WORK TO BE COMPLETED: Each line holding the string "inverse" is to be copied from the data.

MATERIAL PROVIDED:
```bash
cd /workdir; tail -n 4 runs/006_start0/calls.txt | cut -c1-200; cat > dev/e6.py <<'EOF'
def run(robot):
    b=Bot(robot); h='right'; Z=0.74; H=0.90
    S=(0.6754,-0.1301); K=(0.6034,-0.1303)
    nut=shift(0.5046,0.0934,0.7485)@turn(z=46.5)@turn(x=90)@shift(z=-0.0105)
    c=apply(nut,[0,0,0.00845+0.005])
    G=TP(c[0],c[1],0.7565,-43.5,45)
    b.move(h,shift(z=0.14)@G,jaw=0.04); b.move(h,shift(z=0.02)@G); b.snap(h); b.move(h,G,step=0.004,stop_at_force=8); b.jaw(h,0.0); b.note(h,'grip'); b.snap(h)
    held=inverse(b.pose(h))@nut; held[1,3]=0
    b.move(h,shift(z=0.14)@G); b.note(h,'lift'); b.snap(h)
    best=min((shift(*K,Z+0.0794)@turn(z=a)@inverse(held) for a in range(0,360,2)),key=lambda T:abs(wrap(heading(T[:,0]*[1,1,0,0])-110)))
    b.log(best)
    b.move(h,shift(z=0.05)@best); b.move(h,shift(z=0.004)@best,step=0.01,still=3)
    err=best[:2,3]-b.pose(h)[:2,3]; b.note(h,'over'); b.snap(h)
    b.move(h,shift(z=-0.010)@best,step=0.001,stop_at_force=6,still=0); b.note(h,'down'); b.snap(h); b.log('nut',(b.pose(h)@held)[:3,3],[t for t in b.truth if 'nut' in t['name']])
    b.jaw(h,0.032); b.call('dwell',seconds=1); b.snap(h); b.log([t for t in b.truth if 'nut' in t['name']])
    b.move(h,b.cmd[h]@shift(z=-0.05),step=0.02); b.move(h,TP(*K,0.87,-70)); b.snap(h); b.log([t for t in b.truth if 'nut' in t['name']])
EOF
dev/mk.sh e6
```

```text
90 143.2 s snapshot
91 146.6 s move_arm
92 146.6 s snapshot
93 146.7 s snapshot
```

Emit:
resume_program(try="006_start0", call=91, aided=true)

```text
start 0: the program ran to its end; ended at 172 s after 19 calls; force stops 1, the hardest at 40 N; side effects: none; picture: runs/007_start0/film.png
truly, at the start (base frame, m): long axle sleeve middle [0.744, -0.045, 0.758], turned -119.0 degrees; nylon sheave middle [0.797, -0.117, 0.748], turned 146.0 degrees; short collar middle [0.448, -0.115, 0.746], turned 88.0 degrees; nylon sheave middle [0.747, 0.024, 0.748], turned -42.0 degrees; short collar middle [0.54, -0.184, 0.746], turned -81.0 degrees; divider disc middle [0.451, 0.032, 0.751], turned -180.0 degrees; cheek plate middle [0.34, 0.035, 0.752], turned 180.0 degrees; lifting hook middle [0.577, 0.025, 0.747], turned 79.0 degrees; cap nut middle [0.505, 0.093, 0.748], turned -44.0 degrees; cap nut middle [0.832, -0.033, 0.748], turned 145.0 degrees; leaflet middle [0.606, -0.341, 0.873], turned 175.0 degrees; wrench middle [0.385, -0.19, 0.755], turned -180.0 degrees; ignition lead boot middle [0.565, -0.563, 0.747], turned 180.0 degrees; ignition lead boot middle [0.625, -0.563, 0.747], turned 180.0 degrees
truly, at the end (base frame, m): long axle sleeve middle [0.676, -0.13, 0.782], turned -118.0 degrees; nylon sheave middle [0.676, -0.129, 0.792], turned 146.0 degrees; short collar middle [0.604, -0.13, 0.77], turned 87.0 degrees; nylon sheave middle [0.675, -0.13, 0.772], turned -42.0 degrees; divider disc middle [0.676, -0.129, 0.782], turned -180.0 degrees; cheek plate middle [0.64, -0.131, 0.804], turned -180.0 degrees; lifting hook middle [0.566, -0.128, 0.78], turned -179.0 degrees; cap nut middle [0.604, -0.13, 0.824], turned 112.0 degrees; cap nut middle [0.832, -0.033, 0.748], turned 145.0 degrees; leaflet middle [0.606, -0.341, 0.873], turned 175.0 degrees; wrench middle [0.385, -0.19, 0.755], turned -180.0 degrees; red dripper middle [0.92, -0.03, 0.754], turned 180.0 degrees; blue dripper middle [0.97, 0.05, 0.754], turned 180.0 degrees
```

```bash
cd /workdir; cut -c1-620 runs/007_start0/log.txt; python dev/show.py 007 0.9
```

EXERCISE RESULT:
    held=inverse(b.pose(h))@nut; held[1,3]=0
    best=min((shift(*K,Z+0.0794)@turn(z=a)@inverse(held) for a in range(0,360,2)),key=lambda T:abs(wrap(heading(T[:,0]*[1,1,0,0])-110)))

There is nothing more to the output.